Introduction Seed a petri dish with pinpoints of different coloured bacteria. The bacteria grow outward, the radius of each ones territory increasing at a constant rate. Once in a while, different colours will meet at points equidistant from two sources; no more growth is possible there. At length, the dish will be completely coloured, every point receiving the colour of the first bacteria to reach it (which is simply the one that happened to be closest to that point). This example illustrates the mathematical concept of the Voronoi diagram. In its simplest form, the Voronoi diagram of a set of points in the plane surrounds each point with the region of the plane closer to that point than any other. Each points personal space is separated from its neighbours by a neutral zone of lines equally distant from both points. The Voronoi diagram is a powerful tool used throughout science and engineering to model processes involving growth and spatial division [6]. Often, a tool from mathematics or engineering finds its way into the world of artistic expression.
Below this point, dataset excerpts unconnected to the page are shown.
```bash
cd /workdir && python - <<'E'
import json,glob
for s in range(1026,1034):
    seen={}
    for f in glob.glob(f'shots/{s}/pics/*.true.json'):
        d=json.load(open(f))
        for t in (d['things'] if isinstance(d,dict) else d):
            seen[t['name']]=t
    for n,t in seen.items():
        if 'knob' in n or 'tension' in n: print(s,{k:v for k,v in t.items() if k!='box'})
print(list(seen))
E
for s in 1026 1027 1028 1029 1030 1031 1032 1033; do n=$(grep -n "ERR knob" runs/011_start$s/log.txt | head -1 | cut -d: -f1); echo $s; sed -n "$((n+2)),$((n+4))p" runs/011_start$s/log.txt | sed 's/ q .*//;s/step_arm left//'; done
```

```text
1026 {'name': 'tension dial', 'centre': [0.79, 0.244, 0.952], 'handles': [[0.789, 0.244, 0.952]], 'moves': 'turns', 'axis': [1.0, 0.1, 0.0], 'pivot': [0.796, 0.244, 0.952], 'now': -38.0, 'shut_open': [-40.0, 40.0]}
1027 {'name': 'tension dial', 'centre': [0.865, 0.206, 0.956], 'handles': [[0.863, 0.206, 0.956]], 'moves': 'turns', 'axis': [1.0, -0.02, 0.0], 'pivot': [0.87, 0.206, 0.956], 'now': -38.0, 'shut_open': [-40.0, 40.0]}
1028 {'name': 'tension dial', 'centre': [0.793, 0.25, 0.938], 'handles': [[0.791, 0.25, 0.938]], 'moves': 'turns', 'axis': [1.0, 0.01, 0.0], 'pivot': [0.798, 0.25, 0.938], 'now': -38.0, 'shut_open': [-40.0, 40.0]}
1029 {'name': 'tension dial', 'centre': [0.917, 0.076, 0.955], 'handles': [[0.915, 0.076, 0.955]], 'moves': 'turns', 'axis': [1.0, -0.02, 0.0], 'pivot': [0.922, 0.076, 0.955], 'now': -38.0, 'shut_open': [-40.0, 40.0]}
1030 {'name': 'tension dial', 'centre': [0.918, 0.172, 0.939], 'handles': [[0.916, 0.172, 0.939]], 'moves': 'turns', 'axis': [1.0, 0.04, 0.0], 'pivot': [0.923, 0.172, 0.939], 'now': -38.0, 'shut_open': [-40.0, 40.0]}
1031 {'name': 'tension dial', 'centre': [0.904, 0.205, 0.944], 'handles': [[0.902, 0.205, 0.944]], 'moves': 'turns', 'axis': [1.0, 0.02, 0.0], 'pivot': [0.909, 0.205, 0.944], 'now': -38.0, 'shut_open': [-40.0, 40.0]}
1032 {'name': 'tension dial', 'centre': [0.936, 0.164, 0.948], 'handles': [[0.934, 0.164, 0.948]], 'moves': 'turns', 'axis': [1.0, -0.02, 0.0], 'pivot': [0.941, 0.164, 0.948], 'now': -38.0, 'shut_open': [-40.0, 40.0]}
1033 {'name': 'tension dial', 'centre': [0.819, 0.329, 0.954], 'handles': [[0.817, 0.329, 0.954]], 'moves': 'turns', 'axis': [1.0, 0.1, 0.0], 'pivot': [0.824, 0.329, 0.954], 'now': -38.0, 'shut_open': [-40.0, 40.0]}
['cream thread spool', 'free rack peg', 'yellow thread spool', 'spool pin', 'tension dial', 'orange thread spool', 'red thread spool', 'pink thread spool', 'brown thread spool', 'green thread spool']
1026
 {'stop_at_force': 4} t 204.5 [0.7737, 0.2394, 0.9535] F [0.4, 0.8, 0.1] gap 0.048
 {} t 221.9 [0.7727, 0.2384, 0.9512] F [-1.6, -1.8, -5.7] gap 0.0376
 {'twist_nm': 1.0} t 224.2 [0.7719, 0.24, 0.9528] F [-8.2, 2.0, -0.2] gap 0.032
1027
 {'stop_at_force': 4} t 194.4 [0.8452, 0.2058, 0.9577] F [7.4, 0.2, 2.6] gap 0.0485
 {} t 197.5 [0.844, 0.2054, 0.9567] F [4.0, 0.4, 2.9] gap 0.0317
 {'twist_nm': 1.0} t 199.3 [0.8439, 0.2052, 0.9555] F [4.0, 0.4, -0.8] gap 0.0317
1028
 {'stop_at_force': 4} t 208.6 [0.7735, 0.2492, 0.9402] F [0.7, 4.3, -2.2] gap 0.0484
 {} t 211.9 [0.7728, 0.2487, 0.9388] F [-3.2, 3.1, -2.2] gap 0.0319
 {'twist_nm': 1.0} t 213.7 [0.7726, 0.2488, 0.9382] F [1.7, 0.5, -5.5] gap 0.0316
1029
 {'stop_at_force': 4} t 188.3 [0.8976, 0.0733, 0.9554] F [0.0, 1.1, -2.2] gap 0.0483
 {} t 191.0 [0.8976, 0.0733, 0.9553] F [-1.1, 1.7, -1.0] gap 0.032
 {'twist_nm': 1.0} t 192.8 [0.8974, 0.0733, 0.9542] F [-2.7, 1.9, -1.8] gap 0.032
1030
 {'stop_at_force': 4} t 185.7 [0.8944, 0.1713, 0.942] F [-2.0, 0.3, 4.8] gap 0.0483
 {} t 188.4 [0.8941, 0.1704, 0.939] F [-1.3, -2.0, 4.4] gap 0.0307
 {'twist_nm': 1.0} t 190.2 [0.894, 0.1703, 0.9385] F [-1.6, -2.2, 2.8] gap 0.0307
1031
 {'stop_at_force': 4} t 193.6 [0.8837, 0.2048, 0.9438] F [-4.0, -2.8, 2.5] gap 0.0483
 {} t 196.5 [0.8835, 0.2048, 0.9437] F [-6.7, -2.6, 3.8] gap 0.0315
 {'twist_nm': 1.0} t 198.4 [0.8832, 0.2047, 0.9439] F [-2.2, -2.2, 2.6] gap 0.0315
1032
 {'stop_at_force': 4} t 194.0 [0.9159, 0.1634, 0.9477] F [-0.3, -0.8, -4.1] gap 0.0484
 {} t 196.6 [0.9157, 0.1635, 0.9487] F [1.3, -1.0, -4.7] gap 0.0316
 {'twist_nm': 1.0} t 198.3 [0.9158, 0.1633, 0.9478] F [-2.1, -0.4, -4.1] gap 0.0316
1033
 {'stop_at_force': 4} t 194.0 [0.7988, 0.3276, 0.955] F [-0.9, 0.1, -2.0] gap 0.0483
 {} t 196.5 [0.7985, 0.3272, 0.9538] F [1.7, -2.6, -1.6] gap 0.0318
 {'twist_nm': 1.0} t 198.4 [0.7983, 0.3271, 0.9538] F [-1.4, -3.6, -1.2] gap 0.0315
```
Geometric curiosities have undergone stunning realizations in three-dimensional media [7]. M.C. Escher digested diagrams from scholarly works on symmetry and tilings, and created two- and three-dimensional artwork of incredible complexity, subtlety and whimsy [2]. The Voronoi diagram is one tool whose aesthetic potential seems largely unexplored. One previous artistic application generated fractal patterns resembling venation of leaves or aerial views of cities by constructing Voronoi diagrams in a series of recursive steps [9]. Here, I present some further results in the use of Voronoi diagrams for the creation of ornamental designs. In particular, I concentrate on the fact that computing a Voronoi diagram is a quick way to create interesting tilings from simple specifications. I investigate the properties of the resulting tilings from the point of view of symmetry and exploit an informal continuity property to create smooth animations of tilings.

The Voronoi diagram and extensions Instead of placing pinpoints of bacteria on a dish, we can formalize Voronoi diagrams by beginning with a set of points in the plane. Let us designate a set P={p1,p2,} of points, called generators. We define the Voronoi diagram of P as a collection V={V1,V2,} of subsets of the plane, called the Voronoi regions. Each Vi is precisely the region of the plane containing all points closer to pi than any other member of P. We may also speak of V(P), the Voronoi transform of P, that turns a set of generators into a Voronoi diagram. For some points in the plane, there is more than one closest generator. Points such as these do not belong to either generator, but rather act as a boundary between adjacent Voronoi regions. The set of all such points forms a network of lines in the plane called the Voronoi skeleton of P. Figure 1 shows a sample Voronoi diagram. The dots are generators and the lines make up the Voronoi skeleton. The Voronoi region associated with a generator is simply the interior of the polygonal region surrounding that generator.

Figure 1. A sample Voronoi diagram

Given the unembellished formulation of Voronoi diagrams presented so far, it is already possible to create many attractive ornamental designs. But to increase the dexterity of the process and produce a wider range of possible diagrams, I present some well-known extensions to the basic definition. The first and easiest extension is to assign colours to the Voronoi regions. Since every Voronoi region contains exactly one generator, all we have to do is assign colours to the generators and fill each region Vi with the colour associated with pi. The generators serve as the numbers in a paint-by-numbers drawing: once the Voronoi diagram has been decided, its a simple matter to fill each region with the colour of its generator. Figure 2 shows a Voronoi diagram with coloured generators, and the same diagram with the Voronoi regions coloured in appropriately.

Figure 2. Colouring a Voronoi diagram

We can achieve a great deal more variety by allowing the generators to be arbitrary subsets of the plane rather than just points. We simply need to provide a way to measure the distance between a point and a set. Given a point p and a set S, we can define the distance from p to S as the minimum distance between p and q as q ranges over all of S. For instance, in figure 3 the Voronoi diagram of a point and an infinite line consists of two regions separated by a parabolic arc; indeed, a parabola can be defined as the locus of points equidistant from a point (the focus) and a line (the directrix). With points as generators, the Voronoi skeleton must consist only of straight lines, but with arbitrary generators this is not always true. More complex generators can result in curved boundaries between Voronoi regions, and more interesting diagrams in general.

Figure 3. The Voronoi diagram of a point and a line yields two regions separated by a parabola.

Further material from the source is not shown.